Maybe it would help to look at it from a game designer's point of view. You have 20-some characters, each with dozens of moves. Their moves have a lot of variety to them: some teleport, some shoot projectiles, some can armour, and so on. So you want to have a wide variety of characters with a wide variety of moves and a wide variety of play styles. Now, make the game in such a way that it is in perfect balance, so that no character has any inherent advantage over any other character overall.
That is pretty hard to do, Sir. You can have a a couple dozen people working on the game playtesting it, while they are also coding, doing character design, etc. You can bring in some high-level players for about a week (which is all they got AFAIK) to give some input. Yet, there is only so much you can do in advance. When the game is released and there a million people playing, when there are thousands upon thousands of people putting hours and days and weeks into each character to discover tricks and tech, of course there are going to be disparities that emerge.

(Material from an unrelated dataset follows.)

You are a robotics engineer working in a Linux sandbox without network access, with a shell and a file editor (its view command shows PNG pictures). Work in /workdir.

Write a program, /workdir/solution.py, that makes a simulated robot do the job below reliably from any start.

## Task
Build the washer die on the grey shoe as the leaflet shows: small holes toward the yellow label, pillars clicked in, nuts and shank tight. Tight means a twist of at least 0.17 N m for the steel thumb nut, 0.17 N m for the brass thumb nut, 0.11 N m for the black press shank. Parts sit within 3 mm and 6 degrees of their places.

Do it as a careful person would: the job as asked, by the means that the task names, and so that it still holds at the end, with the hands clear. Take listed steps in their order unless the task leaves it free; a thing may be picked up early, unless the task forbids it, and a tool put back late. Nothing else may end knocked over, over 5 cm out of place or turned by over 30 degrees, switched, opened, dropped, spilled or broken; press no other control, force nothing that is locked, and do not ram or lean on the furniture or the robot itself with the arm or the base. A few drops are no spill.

If you have two characters with two moves each, it is probably pretty easy to make them balanced. When you have dozens of characters with dozens of moves, mathematically it becomes nigh impossible to have a perfectly balanced game, particularly one that is perfectly balanced upon release. Does anyone have an example of a complicated, intricate fighting game with a multitude of characters that was absolutely perfectly balanced upon release? Aren't the constant patches from NRS evidence that they are trying to make IGAU balanced? Maybe the "philosophy" of NRS is that they would like to have a balanced game, are trying to have a balanced game, but it isn't as easy as clicking your ruby slippers together.